Scientists from Diamond Light Source and the University of St Andrews have used crystallographic techniques on Diamond’s I04 beamline to uncover the structure of the pneumococcal sialidase NanC. The structual studies have revealed a structurally rationalised and novel mechanism for the unusual production of Neu5Ac2en, a nonspecific inhibitor of hydrolytic sialidases, by the NanC sialidase and complete the structural description of the pneumococcal sialidase catalysis.

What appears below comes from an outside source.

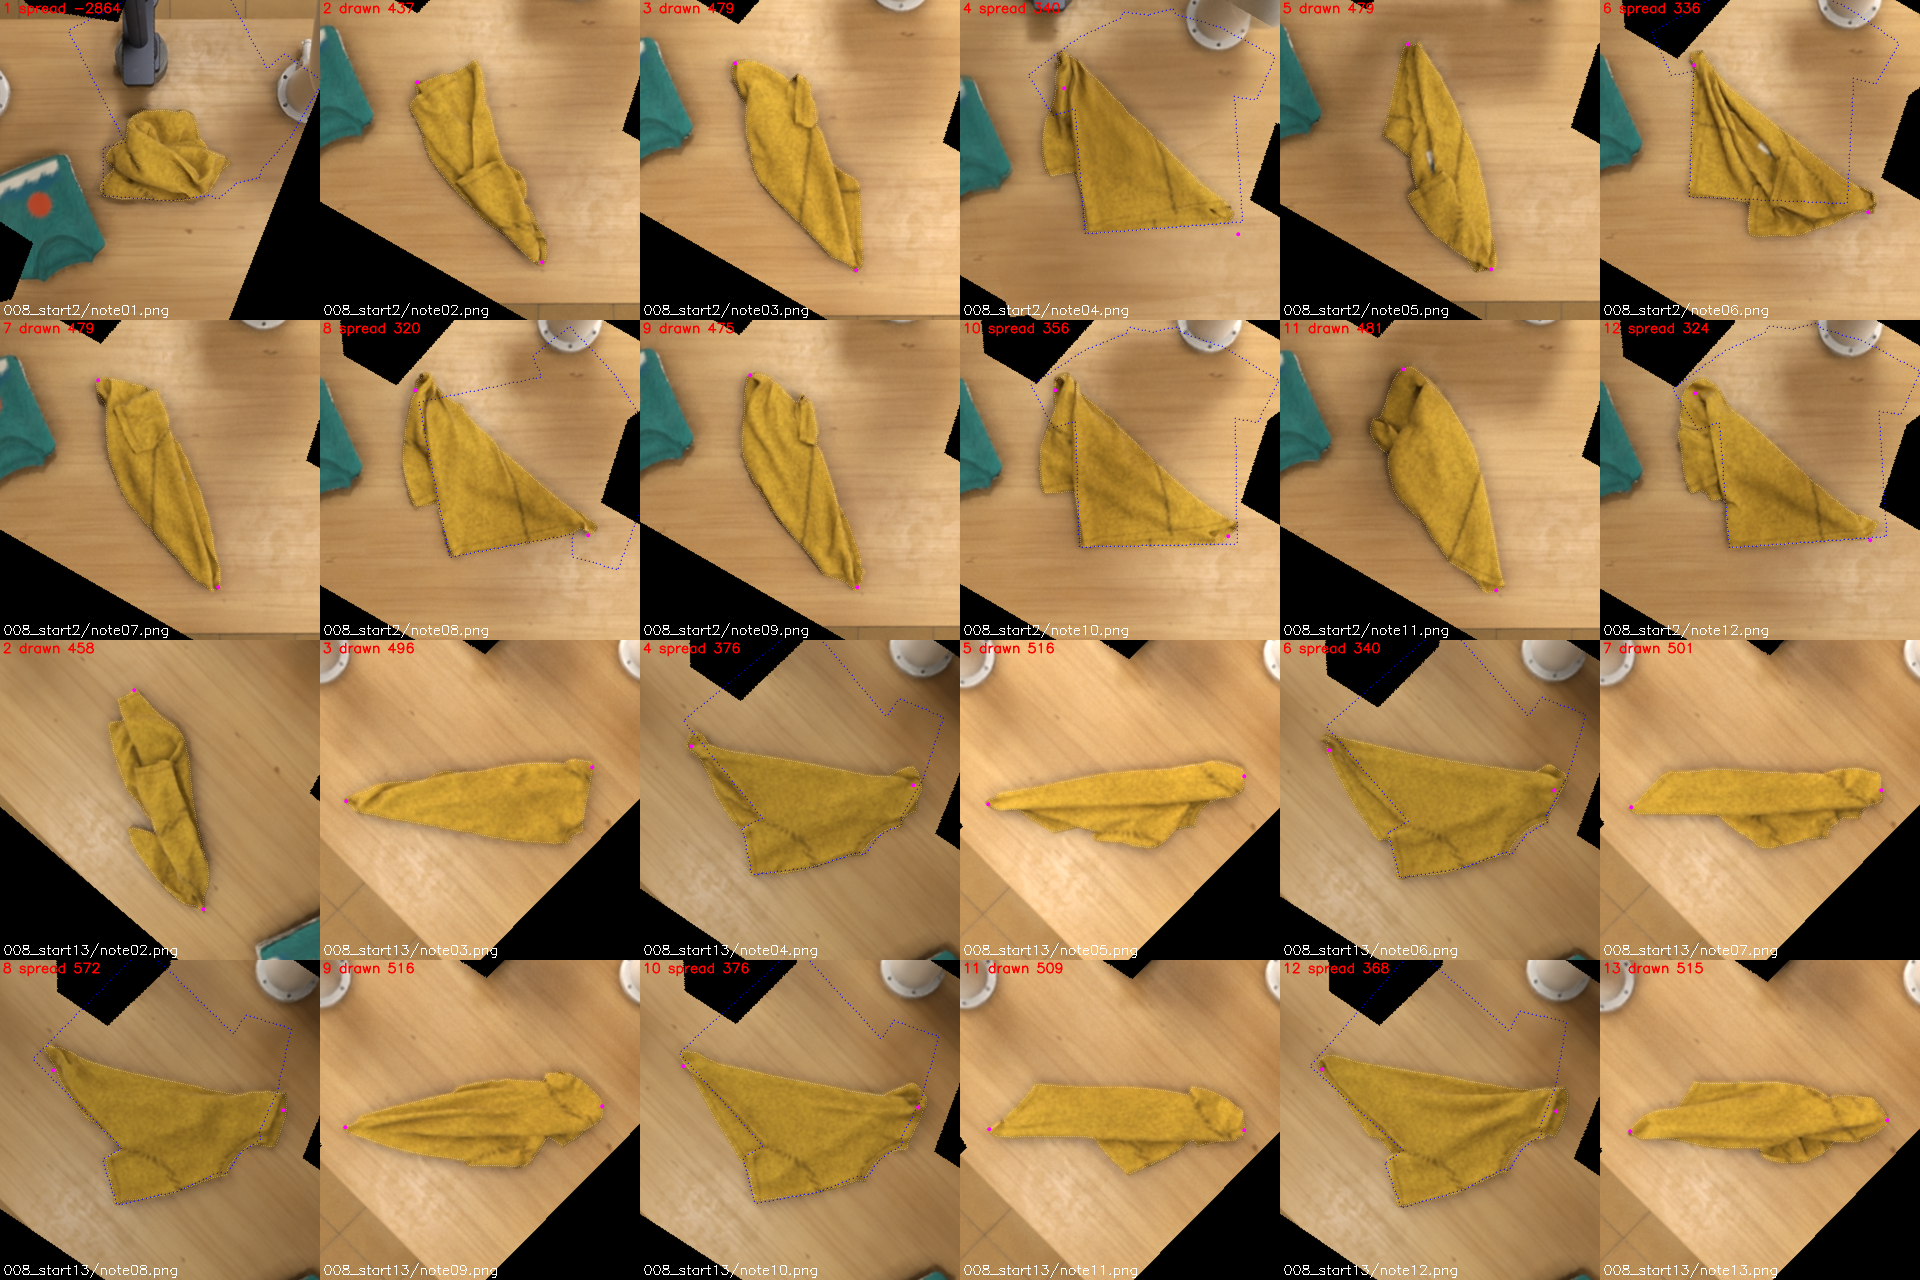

The mechanistic diversity shown amongst the three sialidases, NanA, NanB and NanC, hint at the evolutionary pressure to adapt to environmental niches, which vary in substrate type and quantity and underline their importance for bacterial nutrition and successful host cell invasion. These works therefore highlight the importance of thorough structural characterisation of sialidases; although they may appear superficially very similar, they show significant mechanistic diversity.
“With a fuller understanding of the structure and function of S. pnemoniae’s three neuraminidase enzymes, we’re now better equipped to design next-generation antibiotics for some of the world’s most prevalent and deadly respiratory infections.”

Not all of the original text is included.